The Caterpillars seemed a little less shy to Jon. They were lined up looking over the junk as it was laid out. A few of them were checking this or that out with some sort of hand scanner. The lighter pieces on top were all on the deck and then a crewman lifted the deformed sphere from the cart and placed it on the deck.
Caterpillars tended to be vocal. When Jon wasn't suited up their hooting hurt his ears a few times. So it was an anomaly when the Caterpillar scanning the sphere made a delicate little hoot that Jon barely heard. What was really weird was they all froze in position like a stop frame of video.
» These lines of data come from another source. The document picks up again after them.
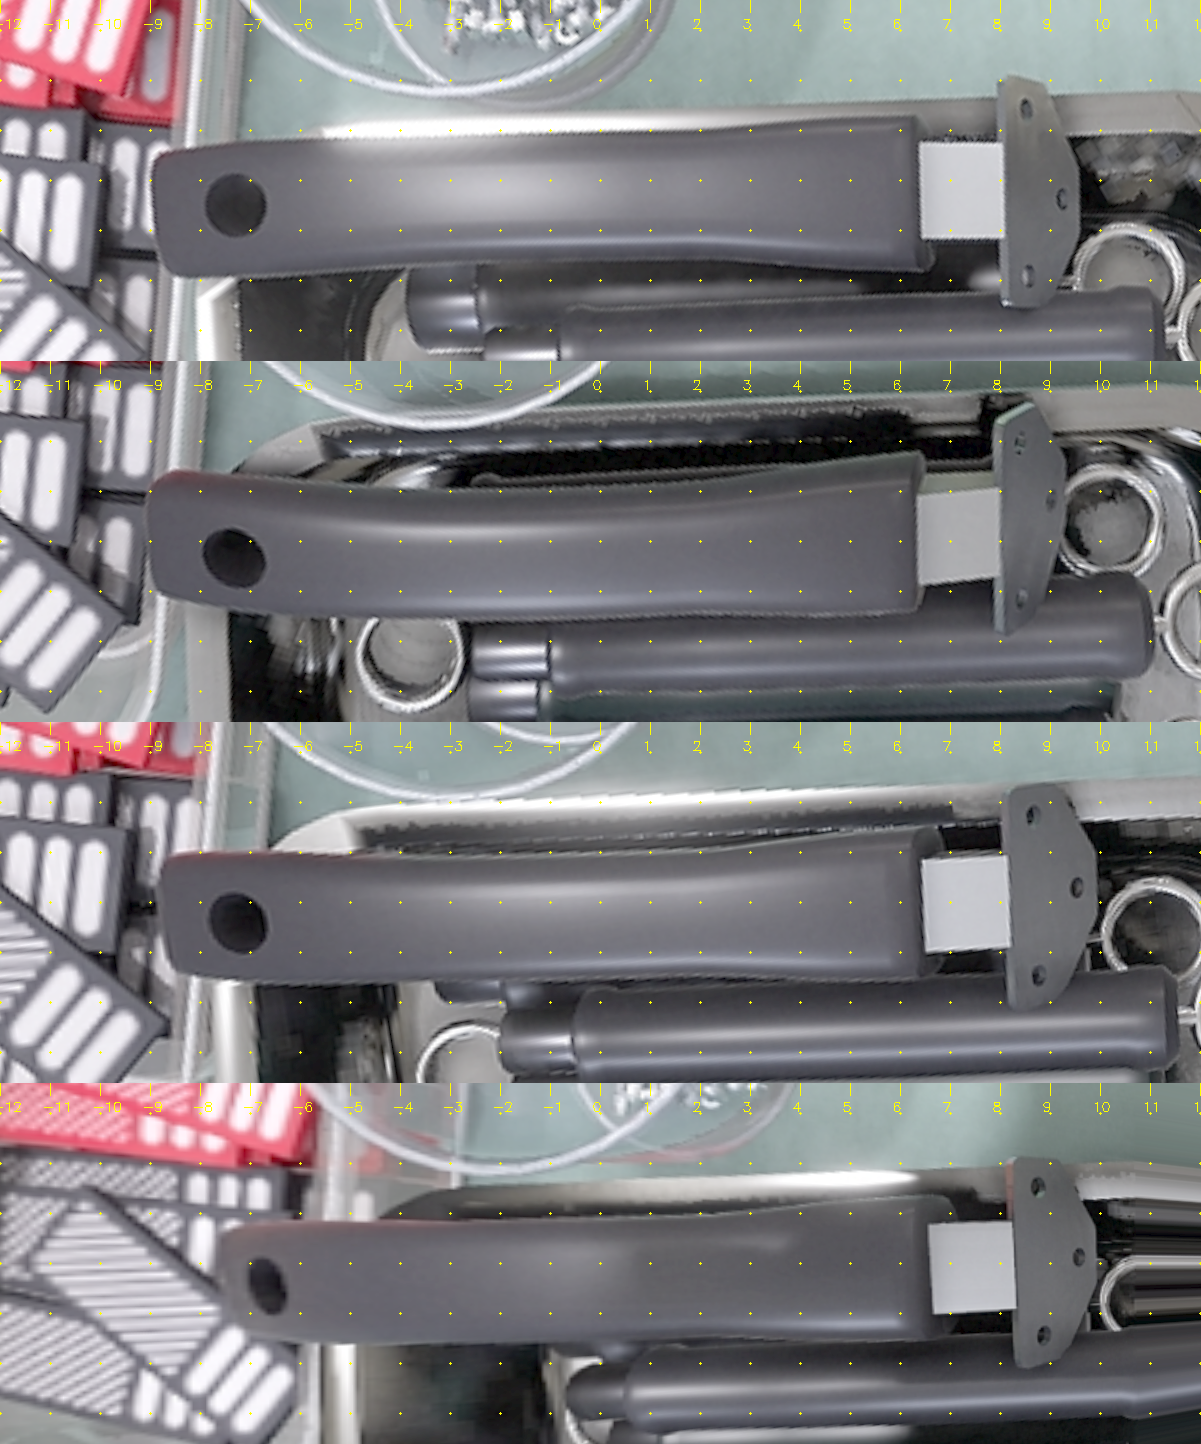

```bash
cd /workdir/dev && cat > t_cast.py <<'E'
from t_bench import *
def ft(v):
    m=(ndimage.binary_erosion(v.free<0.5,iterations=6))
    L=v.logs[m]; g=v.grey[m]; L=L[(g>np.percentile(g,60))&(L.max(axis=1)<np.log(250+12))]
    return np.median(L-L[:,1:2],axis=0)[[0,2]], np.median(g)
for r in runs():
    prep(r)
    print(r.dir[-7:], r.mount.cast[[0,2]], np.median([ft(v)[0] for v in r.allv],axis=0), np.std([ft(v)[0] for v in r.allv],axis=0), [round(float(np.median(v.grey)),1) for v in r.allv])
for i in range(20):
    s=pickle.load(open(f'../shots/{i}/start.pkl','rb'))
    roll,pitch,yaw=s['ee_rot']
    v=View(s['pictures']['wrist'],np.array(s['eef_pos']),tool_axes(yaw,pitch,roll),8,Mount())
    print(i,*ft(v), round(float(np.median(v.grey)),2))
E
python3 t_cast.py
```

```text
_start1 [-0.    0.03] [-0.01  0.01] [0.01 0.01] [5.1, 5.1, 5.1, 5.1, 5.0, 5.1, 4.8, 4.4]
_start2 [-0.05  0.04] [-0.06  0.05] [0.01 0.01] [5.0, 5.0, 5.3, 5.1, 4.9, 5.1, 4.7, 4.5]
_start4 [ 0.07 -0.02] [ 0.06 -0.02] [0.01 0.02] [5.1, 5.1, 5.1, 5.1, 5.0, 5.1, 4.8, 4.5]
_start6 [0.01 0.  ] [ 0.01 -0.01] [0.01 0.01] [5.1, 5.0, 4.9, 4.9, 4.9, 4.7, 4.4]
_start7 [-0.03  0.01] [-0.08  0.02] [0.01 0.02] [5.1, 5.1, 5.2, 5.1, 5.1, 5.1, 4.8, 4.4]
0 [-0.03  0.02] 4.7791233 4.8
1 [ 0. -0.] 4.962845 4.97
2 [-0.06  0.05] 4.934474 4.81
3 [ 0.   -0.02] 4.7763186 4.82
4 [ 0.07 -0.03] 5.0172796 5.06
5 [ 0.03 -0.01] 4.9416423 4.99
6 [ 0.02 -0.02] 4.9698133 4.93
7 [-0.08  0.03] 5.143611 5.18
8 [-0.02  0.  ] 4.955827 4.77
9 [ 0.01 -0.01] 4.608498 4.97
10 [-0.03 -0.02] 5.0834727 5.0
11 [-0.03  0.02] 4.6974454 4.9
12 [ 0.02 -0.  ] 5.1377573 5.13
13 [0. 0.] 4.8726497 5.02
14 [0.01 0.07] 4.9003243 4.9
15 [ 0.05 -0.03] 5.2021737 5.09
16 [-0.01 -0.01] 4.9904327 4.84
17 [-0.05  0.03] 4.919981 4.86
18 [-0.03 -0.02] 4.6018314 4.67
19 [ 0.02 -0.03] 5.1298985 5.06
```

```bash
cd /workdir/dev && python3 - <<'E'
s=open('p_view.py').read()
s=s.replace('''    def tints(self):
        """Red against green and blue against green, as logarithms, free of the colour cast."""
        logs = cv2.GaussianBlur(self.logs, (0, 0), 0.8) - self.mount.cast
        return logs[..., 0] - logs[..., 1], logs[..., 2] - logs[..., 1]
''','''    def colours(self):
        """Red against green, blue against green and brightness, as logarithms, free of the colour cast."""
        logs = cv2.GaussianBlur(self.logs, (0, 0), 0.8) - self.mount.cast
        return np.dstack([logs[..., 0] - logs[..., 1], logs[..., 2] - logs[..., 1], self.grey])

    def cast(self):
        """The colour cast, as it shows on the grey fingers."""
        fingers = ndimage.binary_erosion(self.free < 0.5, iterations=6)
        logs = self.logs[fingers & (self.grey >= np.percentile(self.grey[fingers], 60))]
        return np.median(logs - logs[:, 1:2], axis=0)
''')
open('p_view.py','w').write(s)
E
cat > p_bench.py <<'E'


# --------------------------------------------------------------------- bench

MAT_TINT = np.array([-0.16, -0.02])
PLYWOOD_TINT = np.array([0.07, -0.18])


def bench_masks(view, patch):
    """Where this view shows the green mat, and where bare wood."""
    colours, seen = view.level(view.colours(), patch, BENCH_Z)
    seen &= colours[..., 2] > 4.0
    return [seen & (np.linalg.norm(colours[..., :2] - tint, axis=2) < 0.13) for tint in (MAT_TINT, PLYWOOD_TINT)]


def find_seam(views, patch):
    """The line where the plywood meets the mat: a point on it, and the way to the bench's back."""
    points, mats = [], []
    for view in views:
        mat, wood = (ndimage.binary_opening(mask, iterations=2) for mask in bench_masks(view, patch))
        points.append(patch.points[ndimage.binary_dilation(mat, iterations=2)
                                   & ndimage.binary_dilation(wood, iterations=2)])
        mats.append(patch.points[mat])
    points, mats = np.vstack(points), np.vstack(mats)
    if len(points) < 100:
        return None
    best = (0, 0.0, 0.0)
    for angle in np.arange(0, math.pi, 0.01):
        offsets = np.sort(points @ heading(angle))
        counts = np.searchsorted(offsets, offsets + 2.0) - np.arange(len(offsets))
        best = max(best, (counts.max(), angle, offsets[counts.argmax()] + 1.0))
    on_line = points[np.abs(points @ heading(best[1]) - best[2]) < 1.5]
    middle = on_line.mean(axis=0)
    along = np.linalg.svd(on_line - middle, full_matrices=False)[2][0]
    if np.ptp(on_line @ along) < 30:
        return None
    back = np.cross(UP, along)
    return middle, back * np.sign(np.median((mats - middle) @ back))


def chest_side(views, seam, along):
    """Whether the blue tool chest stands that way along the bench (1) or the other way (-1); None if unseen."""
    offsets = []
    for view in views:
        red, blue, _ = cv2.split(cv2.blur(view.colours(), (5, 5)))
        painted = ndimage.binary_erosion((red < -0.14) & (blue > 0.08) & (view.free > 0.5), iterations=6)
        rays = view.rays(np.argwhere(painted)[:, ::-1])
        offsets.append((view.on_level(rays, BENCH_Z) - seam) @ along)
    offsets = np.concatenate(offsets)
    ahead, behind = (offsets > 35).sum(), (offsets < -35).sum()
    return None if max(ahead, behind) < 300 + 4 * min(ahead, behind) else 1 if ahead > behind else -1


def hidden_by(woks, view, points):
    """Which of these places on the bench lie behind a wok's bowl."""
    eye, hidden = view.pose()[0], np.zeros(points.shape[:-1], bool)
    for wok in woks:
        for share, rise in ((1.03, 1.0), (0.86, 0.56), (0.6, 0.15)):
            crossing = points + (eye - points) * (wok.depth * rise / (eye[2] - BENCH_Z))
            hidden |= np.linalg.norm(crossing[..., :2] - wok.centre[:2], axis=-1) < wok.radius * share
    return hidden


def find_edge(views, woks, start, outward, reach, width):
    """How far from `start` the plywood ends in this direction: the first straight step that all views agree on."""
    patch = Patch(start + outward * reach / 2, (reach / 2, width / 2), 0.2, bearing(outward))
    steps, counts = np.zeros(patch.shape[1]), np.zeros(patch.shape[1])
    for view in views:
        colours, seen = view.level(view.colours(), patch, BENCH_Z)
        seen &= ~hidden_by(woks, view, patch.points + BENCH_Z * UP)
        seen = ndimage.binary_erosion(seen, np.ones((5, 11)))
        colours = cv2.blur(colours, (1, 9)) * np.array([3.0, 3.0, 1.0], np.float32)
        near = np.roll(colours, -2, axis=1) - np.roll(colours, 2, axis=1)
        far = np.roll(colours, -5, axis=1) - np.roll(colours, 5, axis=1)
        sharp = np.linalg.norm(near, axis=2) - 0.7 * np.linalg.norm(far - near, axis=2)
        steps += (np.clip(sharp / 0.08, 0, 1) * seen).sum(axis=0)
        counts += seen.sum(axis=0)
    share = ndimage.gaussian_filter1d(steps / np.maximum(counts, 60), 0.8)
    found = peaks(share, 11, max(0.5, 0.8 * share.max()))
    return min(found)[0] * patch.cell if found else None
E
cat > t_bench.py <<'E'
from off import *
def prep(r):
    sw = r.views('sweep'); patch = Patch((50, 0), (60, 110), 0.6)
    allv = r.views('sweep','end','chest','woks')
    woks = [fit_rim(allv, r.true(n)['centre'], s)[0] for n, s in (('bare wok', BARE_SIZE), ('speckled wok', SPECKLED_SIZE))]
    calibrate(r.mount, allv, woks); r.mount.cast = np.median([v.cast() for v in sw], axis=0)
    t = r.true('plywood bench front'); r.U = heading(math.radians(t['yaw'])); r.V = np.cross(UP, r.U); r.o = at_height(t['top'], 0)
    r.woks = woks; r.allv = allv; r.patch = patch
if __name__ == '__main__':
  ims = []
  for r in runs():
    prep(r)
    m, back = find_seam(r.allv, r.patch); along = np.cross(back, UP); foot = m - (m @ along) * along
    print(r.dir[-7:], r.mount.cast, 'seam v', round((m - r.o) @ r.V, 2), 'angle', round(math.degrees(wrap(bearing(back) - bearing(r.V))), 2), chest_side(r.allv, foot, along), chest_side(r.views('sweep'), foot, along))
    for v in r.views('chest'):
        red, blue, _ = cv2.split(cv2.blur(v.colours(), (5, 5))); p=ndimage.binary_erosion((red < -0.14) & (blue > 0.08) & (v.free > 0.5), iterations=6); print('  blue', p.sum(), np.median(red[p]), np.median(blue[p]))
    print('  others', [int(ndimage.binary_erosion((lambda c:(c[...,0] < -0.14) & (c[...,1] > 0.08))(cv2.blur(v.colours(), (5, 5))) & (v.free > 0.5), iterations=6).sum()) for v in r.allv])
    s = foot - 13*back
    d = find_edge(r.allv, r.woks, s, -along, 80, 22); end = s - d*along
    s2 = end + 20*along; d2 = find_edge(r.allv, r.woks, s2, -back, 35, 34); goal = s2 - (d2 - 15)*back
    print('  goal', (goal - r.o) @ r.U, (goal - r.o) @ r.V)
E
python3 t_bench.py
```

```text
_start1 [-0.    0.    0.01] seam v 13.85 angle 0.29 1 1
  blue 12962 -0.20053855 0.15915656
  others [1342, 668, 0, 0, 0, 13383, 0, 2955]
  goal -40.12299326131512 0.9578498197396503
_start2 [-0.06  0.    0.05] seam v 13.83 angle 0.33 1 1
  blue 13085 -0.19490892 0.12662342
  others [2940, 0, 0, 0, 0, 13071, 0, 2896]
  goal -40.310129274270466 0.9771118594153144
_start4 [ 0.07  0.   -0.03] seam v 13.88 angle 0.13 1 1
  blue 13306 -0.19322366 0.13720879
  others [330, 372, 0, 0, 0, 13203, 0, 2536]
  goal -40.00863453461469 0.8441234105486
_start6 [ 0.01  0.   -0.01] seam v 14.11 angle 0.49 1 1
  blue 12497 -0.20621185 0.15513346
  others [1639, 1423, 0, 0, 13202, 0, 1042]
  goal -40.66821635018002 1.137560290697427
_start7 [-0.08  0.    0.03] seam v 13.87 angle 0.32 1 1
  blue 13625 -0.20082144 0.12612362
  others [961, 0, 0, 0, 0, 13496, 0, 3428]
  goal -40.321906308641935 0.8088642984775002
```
The fellow was holding the scanning instrument frozen like the rest of them, but then he repeated the quiet hoot three times. To Jon's ear they seemed all the same, but the others were jarred into a frenzy of motion. Everybody along the junk stepped back like it had turned into a pile of snakes. The two behind the Caterpillar attending Jon turned and ran straight into each other, the one bouncing off head to head and the other apparently knocking himself senseless.
Panic turned into rout and they all scrambled for the exit. The unconscious one in tow. The floaters were abandoned as well as a few odd personal items scattered on the deck. Only his personal Caterpillar remained and went over and picked the scanner up where the other caterpillar had dropped it and confirmed his reading.